Nation's largest guarantor could record a 16-percent drop in its student-loan default rate

USA Funds Projects Further Decline in Default Rate

INDIANAPOLIS—Preliminary figures indicate that USA Funds®, the nation's largest student-loan guarantor, will record another significant decline in its student-loan default rate when final figures are released by the U.S. Department of Education later this year.

USA Funds' draft default rate issued by the Education Department for the 1999–2000 cohort of student-loan borrowers is 5.66 percent. That rate would represent a 16-percent decline from the rate of 6.75 percent that USA Funds recorded for the 1998–99 cohort, the most recent figure available.

The cohort default rate measures the percentage of borrowers who enter repayment in a given federal fiscal year and default on their loans by the end of the following federal fiscal year. The cohort default rate is the most frequently cited indicator of student-loan defaults, because the rate is a factor in determining the eligibility of postsecondary institutions to participate in federal student-aid programs.

"Because we guarantee more than 25 percent of all new guaranteed education-loan dollars issued in America each year, the prospects for a significant decline in USA Funds' default rate bode well for a ninth consecutive year of lower national student-loan default rates," said Carl C. Dalstrom, USA Funds president and CEO.

The national student-loan default rate fell to a record-low 6.9 percent for the 1998–1999 cohort, down from a high of 22.4 percent in 1990.

Dalstrom cited the following factors as contributing to the further decline in the USA Funds default rate:

  • Successful default aversion activities. During fiscal 2000, default-aversion activities undertaken on behalf of USA Funds prevented default on more than 90 percent of seriously past-due education-loan accounts. These efforts averted approximately $8.8 billion in potential loan defaults.

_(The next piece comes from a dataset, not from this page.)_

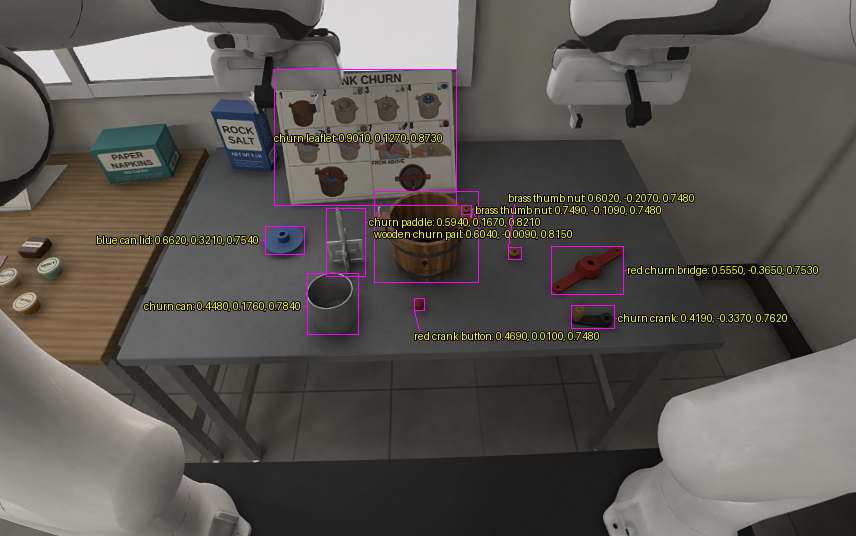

  • Cooperative efforts with postsecondary institutions. USA Funds provides support for a debt-management team that has assisted more than 400 postsecondary institutions nationwide. Members of the team work with individual schools to enhance their debt-management efforts and conduct workshops for financial-aid professionals in locations across the country. USA Funds also underwrites the activities of a Default Prevention Council that brings together campus representatives and default-prevention experts to develop best practices to help schools achieve lower default rates.

  • Student-aid law changes. The new guarantor-funding model, enacted by Congress as part of the Higher Education Amendments of 1998, encouraged guarantors to redouble their default-prevention activities. In addition, USA Funds acknowledges that a change in the definition of default, enacted as part of the same law, contributed to the lower default rate. The 1998 amendments extended the standard for default to 270 days of nonpayment, from the previous standard of 180 days of nonpayment.
"Because low default rates protect the integrity of the student-loan program and benefit all program participants, USA Funds will continue to explore and invest in new and improved ways to help education-loan borrowers successfully repay their higher-education debt," Dalstrom said.